“Il posto delle donne”

Rossana Campo, vent’anni dopo l’esordio, ci stupisce con il romanzo noir “Il posto delle donne”, presentato al Salone del libro, affiancata da Silvia Ballestra. Raccontando una storia d’amore tra donne, con le loro fragilità, la forza e l’instabilità esistenziale, si vuole evidenziarne l’autonomia, sfatando il mito dell’uomo come unico punto di riferimento. Silvia Ballestra fa notare il linguaggio ricco di francesismi e simile al parlato, elemento caratterizzante della scrittrice, che giustifica le parole straniere con la sua permanenza a Parigi e lo stile con la voglia di esprimere con chiarezza e naturalezza le sue idee, che non necessitano di un tono eccessivamente patinato. C’è infatti una stretta corrispondenza tra la storia e il modo di raccontarla: trattando nelle vicende argomenti quotidiani, reali e talvolta spiacevoli, l’autrice sceglie di non usare un linguaggio aulico per adottarne uno più schietto e immediato.

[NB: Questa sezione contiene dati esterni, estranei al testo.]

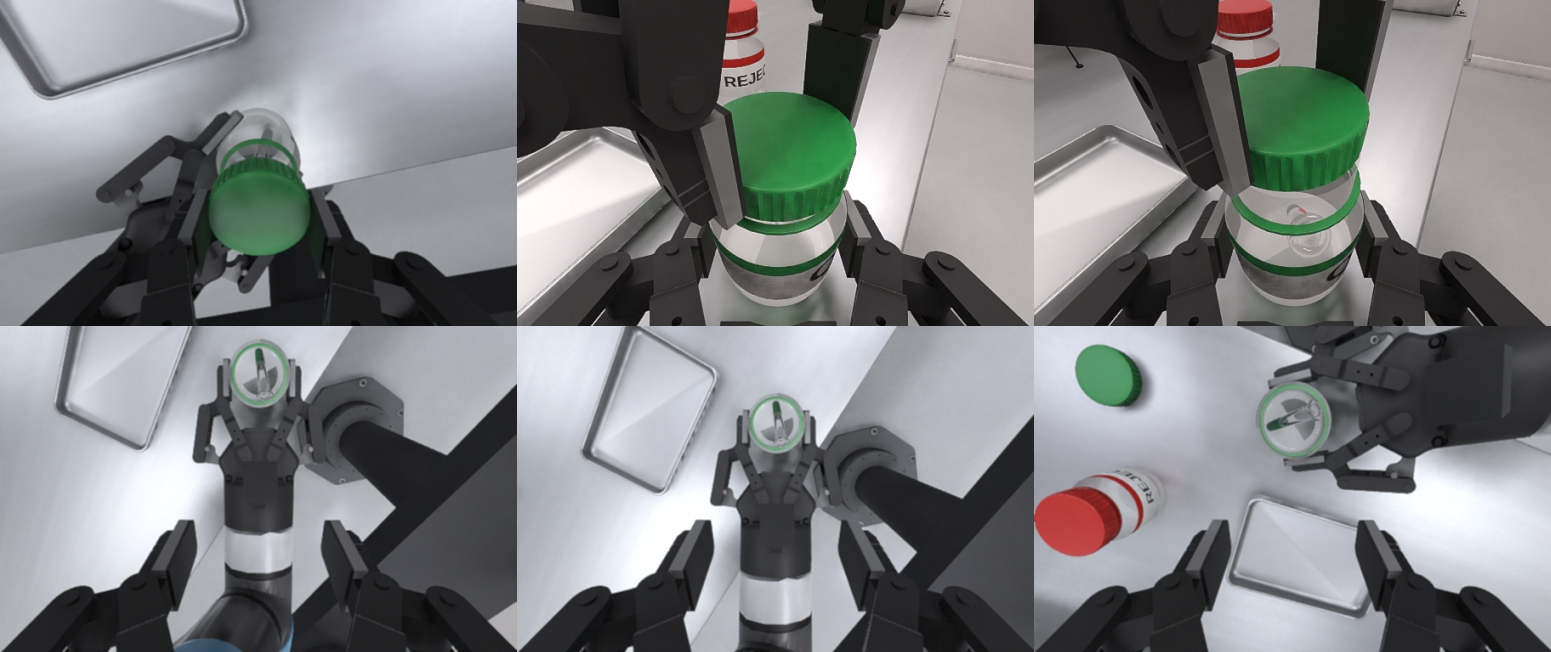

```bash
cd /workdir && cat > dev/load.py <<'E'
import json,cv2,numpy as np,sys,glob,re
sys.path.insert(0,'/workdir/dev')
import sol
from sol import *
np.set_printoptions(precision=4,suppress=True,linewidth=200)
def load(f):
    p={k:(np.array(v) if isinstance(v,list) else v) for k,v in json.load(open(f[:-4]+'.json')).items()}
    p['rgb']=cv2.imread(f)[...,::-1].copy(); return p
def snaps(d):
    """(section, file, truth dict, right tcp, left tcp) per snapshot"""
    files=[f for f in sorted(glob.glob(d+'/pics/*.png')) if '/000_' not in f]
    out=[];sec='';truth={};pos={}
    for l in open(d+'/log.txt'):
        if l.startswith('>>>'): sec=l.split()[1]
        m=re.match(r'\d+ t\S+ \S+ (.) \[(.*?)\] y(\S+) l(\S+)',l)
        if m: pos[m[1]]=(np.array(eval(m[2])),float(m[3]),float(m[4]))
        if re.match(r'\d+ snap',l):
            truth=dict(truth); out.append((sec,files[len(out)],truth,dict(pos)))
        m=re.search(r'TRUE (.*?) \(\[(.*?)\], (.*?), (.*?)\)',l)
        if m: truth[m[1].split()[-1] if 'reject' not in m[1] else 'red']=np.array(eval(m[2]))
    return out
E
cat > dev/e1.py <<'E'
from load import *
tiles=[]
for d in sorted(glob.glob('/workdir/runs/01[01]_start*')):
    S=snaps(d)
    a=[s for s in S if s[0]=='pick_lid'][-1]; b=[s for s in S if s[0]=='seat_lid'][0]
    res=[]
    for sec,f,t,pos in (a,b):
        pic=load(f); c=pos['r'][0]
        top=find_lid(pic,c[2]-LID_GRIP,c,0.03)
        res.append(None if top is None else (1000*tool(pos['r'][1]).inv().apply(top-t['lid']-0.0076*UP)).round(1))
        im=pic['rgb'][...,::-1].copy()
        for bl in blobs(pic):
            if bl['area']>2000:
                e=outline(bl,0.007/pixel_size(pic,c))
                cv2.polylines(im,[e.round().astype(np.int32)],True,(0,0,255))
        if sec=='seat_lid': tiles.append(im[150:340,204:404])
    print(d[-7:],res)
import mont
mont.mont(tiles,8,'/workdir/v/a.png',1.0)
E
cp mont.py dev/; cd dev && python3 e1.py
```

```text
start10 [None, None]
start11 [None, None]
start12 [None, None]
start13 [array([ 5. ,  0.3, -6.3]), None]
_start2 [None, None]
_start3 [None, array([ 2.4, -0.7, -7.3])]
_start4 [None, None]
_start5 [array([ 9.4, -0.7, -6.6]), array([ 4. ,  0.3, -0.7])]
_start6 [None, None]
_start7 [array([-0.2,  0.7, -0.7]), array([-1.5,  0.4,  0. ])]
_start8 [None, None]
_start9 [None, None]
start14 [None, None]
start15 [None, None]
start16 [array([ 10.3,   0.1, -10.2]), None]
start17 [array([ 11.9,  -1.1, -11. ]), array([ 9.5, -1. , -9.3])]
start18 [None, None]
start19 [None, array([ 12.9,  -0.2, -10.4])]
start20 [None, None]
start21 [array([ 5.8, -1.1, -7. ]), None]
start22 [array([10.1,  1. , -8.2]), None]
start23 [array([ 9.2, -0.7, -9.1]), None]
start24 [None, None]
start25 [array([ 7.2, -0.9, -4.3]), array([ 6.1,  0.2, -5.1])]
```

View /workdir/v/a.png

Le domande dal pubblico hanno sollevato una questione importante: “E’ possibile che uno scrittore durante la carriera riesca a cambiare il proprio stile e ad imporsene uno non suo?”. La scrittrice risponde di no, ma ammette che a volte agiscano in modo assai negativo le pressioni editoriali. “C’è ovviamente una differenza tra il mio primo romanzo e l’ultimo – dichiara – ma sono sempre rimasta fedele al mio modo di scrivere e di essere. I miei libri seguono una linea che non ho mai abbandonato.” 

La scrittrice, da sempre “sposata” con Feltrinelli, ha recentemente cambiato editore passando a Ponte alle Grazie, apprezzandone il profondo rispetto per l’autore. Chiude con una critica proprio all’editoria che spesso stravolge l’opera originale per fini meramente commerciali.